Meine Lieblingsworte vom Mueti waren eistär, das heisst immer und nämis, das heisst etwas. Es gibt immer etwas zu tun, keine Müdigkeit vorschützen.
Abwärts wurzeln
Ich schaute Vatti frühmorgens vom Toilettensitz aus beim Rasieren zu oder beobachtete ihn, wenn er die Bergflanken mit dem Feldstecher nach Gämsen absuchte.
Auf seinem Flächengesicht stand immer ein leichtes Lächeln und
seine baumgleiche Ruhe wirkte auf mich, als würde ich selbst zum Baum – nidsi – abwärts, in den Boden verwurzelnd.
Aufwärts wachsen
Beim Mueti hingegen musste in erster Linie mithalten, vor allem auf dem stotzigen Weg ins Dorf: Das Mueti tifig (schnell) voraus, ich hinterher gestirzelt. Getragen hat sie mich, soweit ich weiss, nie:
«Äs wüür am Chind nüd hälfä, würdi märs värgwännä» – es würde dem Kind nicht helfen, würde man es verwöhnen.
Sie formte mich obsi – aufwärts zu wachsen – Steiles überwindend, mit den kurzen Stummelbeinchen immer weiter, den Lebenshang hoch.
Ein Leben zwischen Stall- und Kirchgang
Zu wissen, woher sie kamen, half mir, Verständnis für meine Grosseltern zu haben: Sie hatten ein sehr einfaches, entbehrungsreiches Leben. Für sie gab es weder Freizeit noch Luxus. «Arbeite und bete» war der Familienspruch.

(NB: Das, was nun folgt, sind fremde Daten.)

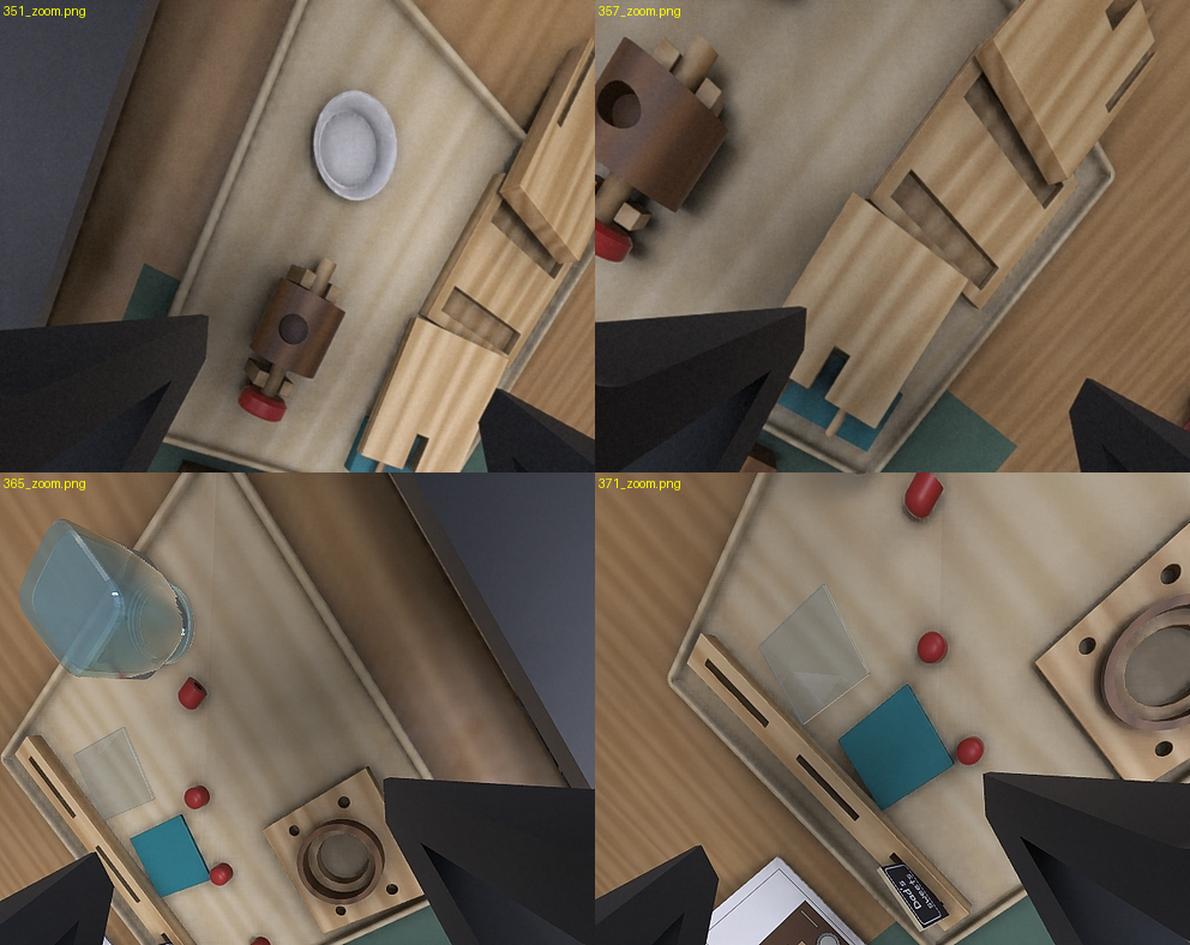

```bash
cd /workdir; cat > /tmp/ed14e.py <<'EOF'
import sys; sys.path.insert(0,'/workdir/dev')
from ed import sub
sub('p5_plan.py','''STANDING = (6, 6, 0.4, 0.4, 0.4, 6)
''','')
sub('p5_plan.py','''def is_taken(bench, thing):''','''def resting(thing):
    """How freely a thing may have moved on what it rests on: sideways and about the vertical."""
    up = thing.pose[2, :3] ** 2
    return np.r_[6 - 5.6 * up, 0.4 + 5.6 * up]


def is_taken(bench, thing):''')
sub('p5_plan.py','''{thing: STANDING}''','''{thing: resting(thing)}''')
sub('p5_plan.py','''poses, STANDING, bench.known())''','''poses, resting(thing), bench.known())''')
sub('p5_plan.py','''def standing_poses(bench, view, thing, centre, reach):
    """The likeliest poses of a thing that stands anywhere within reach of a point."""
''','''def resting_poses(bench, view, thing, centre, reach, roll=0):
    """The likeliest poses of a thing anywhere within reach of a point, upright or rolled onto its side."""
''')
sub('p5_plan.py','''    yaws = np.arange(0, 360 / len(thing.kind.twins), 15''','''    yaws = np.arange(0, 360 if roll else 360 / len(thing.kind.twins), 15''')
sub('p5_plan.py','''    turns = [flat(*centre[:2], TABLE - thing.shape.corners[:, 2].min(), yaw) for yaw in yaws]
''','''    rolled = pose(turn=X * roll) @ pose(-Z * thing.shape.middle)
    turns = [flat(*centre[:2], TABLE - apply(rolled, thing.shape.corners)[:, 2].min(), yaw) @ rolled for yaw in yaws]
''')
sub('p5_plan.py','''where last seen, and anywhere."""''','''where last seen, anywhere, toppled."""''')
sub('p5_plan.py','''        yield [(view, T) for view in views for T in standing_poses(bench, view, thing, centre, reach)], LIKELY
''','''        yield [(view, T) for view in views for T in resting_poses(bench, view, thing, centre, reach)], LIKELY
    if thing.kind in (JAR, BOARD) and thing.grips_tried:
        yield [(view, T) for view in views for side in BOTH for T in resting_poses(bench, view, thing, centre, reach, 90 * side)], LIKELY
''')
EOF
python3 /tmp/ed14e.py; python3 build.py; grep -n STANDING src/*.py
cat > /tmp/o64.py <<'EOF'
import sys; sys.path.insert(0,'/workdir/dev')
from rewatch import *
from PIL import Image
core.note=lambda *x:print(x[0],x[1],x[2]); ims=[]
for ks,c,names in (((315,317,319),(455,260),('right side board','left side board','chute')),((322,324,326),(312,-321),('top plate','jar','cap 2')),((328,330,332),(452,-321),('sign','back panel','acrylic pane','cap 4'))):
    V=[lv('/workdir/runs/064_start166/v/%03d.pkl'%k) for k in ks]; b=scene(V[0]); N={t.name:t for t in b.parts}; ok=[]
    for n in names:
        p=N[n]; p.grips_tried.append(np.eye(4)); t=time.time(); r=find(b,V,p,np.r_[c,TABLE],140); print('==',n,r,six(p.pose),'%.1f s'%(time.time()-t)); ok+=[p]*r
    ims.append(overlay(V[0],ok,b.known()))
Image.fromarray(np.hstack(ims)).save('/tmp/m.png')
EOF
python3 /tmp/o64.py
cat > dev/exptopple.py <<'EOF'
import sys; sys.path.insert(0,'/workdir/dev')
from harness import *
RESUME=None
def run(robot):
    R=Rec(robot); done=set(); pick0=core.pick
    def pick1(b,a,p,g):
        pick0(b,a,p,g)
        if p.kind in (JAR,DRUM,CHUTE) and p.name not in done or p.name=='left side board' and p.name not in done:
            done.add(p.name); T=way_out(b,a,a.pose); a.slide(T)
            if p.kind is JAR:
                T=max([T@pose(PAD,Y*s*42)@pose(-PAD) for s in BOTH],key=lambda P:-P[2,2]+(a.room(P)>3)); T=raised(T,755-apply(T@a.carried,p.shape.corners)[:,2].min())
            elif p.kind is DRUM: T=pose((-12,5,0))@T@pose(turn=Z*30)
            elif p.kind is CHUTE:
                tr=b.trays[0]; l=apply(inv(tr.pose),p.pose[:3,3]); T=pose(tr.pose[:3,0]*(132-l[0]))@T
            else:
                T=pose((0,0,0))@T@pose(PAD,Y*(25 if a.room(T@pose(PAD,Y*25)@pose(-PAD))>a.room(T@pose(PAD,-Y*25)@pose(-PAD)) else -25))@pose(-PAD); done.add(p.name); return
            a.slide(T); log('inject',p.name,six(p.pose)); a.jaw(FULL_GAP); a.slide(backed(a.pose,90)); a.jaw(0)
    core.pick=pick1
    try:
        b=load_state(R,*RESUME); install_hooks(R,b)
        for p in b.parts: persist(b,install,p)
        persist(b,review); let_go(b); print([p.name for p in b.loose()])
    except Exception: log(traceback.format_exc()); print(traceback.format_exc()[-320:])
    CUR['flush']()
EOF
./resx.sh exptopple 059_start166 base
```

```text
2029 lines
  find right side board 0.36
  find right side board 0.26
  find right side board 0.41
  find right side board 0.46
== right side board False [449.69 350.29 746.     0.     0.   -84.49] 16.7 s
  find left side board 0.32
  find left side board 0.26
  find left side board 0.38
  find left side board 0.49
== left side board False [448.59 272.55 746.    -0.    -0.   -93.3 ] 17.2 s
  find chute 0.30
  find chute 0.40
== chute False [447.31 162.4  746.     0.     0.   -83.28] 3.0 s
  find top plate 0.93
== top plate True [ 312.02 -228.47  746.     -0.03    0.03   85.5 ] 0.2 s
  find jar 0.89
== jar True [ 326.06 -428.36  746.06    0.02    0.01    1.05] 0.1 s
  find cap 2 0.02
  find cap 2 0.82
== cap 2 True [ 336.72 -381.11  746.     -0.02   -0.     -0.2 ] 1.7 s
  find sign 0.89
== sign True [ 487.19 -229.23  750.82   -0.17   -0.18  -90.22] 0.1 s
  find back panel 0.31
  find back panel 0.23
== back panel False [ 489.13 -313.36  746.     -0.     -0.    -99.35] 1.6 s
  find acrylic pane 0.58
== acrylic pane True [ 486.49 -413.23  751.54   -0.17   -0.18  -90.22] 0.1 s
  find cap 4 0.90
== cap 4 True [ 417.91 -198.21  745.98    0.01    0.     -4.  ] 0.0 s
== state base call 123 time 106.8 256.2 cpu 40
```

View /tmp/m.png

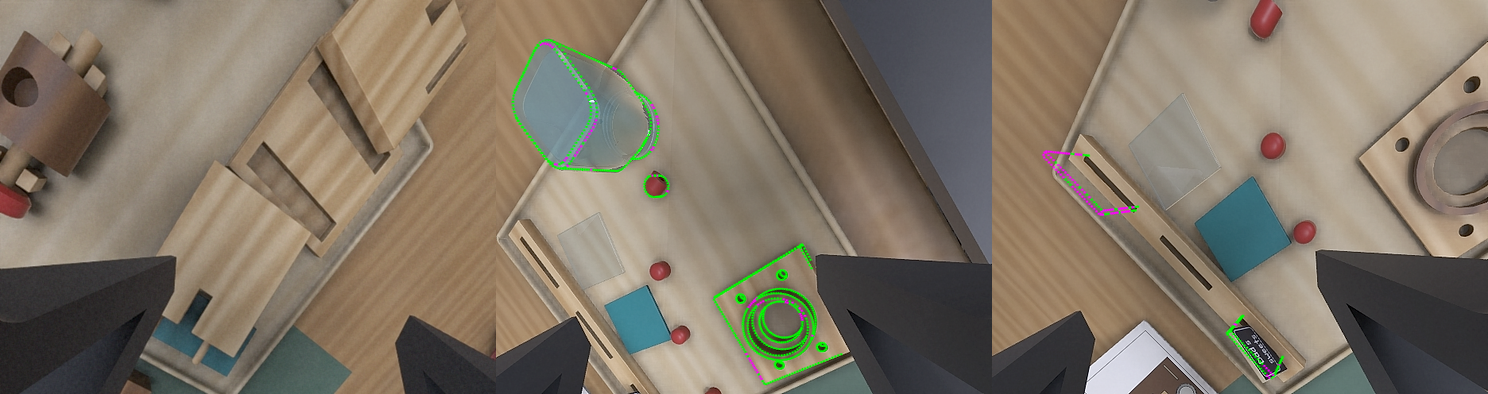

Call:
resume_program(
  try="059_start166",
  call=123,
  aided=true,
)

Ich hätte nicht mit meiner Mutter, meinen Tanten und dem Onkel tauschen wollen.
Zwischen Stall- und Kirchgang gab es kaum Platz für Kindheit.
Als Grosskind hatte ich es da um Welten besser. Als Grosskind gab es genug Zeit zum Wundern und Staunen und Innehalten.
Man nimmt es, wie es kommt
Im Thal schmilzt der Schnee langsamer als draussen. Während sich draussen die Zeiten ändern, bleiben sie hier hinten lange gleich.
Ich glaube, das hat den Muotathalern einen pragmatischeren Umgang mit dem Leben beschert.
Man kann es sowieso nicht ändern. Also nimmt man es, wie es kommt.
Die Wege des Lebens gleichmütig begangen
Im Thal gibt’s den Ausspruch: «Ä altä Maa hed Griffschuä aaghaa bim Schtäärbä: äs gang etz dä nidsi!» – Ein alter Mann hatte Schuhe mit Steigeisen an beim Sterben, es gehe jetzt dann abwärts.
Dieser augenzwinkernde Vergleich ist typisch[2] für die Muotathaler und bedeutet
dass man die Wege des Lebens gleichmütig und im besten Fall mit einer Prise trockenem Humor begeht.
Die ewige Ruhe bei Gott
Bis heute denke ich besonders in Abwärtszeiten ans verstorbene Mueti und ihre nüchterne Art:
«Durobsi isch äs au nüüd immer äifacher as durnidsi, aber as Ziiel choo simmer letschtäntli nu eister fröhli.»[3]
Im Muotathal spiegelt sich das Leben in einem stetigen Auf und Ab wider. Weder das eine noch das andere ist einfacher. Tägliche Herausforderungen, unerwartete Wendungen und neue Perspektiven gehören zum Leben dazu.
Und schliesslich, als Abschluss von allem, folgt die eebig Ruä (die ewige Ruhe), wie es meine tiefgläubigen Grosseltern formulierten. Ich finde das ein erleichterndes Lebensziel.
Beitragsbild zur Verfügung gestellt von Anita Brechbühl: Travelita – Reiseblog aus der Schweiz
Sarah Staub ist Pfarrerin in der evangelisch-methodistischen Kirche Schweiz. Sie veröffentlicht bei RefLab in loser Folge Artikel rund um die Theologie der Behinderung und ihre eigenen Erfahrungen damit. Im Text «Frühlingshoffnung»schreibt sie über neue Hoffnung nach einer Depression, im Text «von grossem Mut und winzigen Mütchen» über den Mut, immer wieder etwas zu wagen.Auf Instagram postet sie als «die fromme Häretikerin» regelmässig Illustrationen und Texte.
[1] Wer sich für den speziellen Dialekt interessiert: Interview von SRF mit Kaplan Alois Gwerder, Herausgeber des Muotathaler Wörterbuchs. «SRF bi de Lüt – Unser Dorf im Muotathal». «SRF Kurioses vom Land – Der Fakir aus dem Muotathal».
[2] Die Muotathaler sind bekannt für ihren prägnanten Humor. Interessiert? Wie wärs mit einem Besuch im bekannten Theater Muotathal oder einer Wanderung auf dem Witzwanderweg?
[3] Aufwärts ist es auch nicht immer einfacher als abwärts, aber ans Ziel sind wir letztendlich noch immer irgendwie gekommen.